Ce sont des chiffres accablants qui disent, à eux seuls, l’ampleur prise par le drame syrien. Après avoir annoncé la semaine dernière que le nombre d’hommes, femmes et enfants fuyant cette guerre avait désormais dépassé le million de personnes, le Haut commissaire des Nations unies pour les réfugiés, Antonio Guterres, a estimé hier qu’on en compterait deux à trois fois plus d’ici la fin de l’année si l’escalade militaire devait se poursuivre.
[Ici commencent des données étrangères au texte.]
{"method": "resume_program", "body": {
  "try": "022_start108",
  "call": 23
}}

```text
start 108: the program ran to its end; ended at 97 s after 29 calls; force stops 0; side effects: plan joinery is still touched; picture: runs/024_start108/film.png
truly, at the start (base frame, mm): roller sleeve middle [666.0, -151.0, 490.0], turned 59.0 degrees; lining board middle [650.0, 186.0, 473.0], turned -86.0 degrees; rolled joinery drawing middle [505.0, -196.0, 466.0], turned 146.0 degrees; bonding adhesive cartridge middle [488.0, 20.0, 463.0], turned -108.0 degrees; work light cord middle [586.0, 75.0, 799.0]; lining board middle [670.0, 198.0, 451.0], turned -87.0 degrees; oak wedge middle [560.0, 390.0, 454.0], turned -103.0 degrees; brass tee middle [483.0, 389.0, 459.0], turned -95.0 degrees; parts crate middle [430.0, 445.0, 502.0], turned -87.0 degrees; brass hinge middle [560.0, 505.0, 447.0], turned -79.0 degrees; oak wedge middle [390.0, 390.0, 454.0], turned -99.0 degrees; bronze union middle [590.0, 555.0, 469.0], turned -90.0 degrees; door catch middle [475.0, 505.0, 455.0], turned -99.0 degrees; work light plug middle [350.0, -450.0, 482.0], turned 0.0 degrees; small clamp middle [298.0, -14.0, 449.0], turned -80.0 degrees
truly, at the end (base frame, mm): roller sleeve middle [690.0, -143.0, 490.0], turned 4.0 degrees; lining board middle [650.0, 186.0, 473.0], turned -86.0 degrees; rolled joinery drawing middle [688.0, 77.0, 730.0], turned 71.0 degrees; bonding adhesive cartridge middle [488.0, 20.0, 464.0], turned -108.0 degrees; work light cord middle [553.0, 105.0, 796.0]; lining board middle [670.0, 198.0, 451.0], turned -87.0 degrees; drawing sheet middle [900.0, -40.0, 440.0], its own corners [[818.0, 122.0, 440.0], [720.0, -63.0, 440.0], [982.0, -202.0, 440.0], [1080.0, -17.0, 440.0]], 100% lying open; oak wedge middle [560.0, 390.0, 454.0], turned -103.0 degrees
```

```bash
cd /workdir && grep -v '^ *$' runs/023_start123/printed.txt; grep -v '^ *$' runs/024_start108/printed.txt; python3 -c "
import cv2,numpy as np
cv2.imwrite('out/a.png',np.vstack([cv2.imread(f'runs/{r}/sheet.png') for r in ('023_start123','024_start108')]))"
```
Ce n’est pas une estimation en l’air car les courbes sont là. Le nombre de réfugiés syriens qui ont gagné le Liban, la Jordanie, la Turquie, l’Iraq et l’Egypte a quasiment doublé depuis le 1ier janvier. Ils étaient 3000 par jour à passer les frontières en décembre, 5000 en janvier, 8000 en février – 8000 par jour – et, loin de se tarir, ce flot ne cesse plus de se renforcer, charriant une moitié d’enfants n’ayant pas encore atteint l’adolescence. A ces chiffres, il faut ajouter celui des déplacés, plus de deux millions de Syriens qui, sans quitter le pays, ont dû abandonner leur maison pour trouver refuge dans des régions moins troublées. A ce jour, quelques 13% des Syriens ont ainsi tout laissé derrière eux pour tenter de sauver leurs familles.

L’angoisse, la faim, le froid sont leur quotidien. Seuls 25% du milliard et demi de dollars promis par la communauté internationale pour leur venir en aide ont été effectivement versés. Ce n’est plus d’aide humanitaire qu’il faut parler mais d’aide inhumanitaire et encore n’est-ce pas le pire car cet afflux de réfugiés provoque évidemment des tensions croissantes dans les pays d’accueil. C’est une situation qui ne peut plus durer mais, au lieu de se décider à hâter le départ de Bachar al-Assad qui seul pourrait ouvrir la voie à une solution négociée, les grandes puissances en sont toujours à se demander quand l’intolérable ne sera plus tolérable.

Pour des raisons purement intérieures, pour que cela ne donne pas d’idées à son propre peuple, Vladimir Poutine ne veut pas qu’un soulèvement populaire ait raison d’un dictateur de plus. Cela bloque toute possibilité d’intervention de l’Onu où la Russie dispose d’un droit de veto au Conseil de sécurité et les Occidentaux, pour leur part, n’en sont qu’à envisager d’armer l’insurrection, et sous plusieurs mois seulement, car ils craignent que les missiles sol-air dont elle aurait besoin pour contrer l’aviation de Bachar al-Assad, ne tombent entre de mauvaises mains.

Plus les Occidentaux tarderont à livrer ces armes, plus les djihadistes prendront du poids dans les rangs des insurgés en y faisant valoir que seuls les attentats terroristes et la vraie foi leur permettront de gagner la partie. Au lieu de se faire des amis en Syrie, les Occidentaux y favorisent leurs ennemis par leur frilosité et, plus durera cette guerre, plus elle menacera de s’étendre à tout le Proche-Orient en y suscitant un affrontement général entre sunnites et chiites et y en encourageant les minorités kurdes à profiter de cette crise pour essayer de se doter d’un Etat nation. La mèche est allumée au Proche-Orient dont toutes les frontières pourraient bientôt être remises en question mais le monde attend pour agir qu’il soit trop tard pour le faire.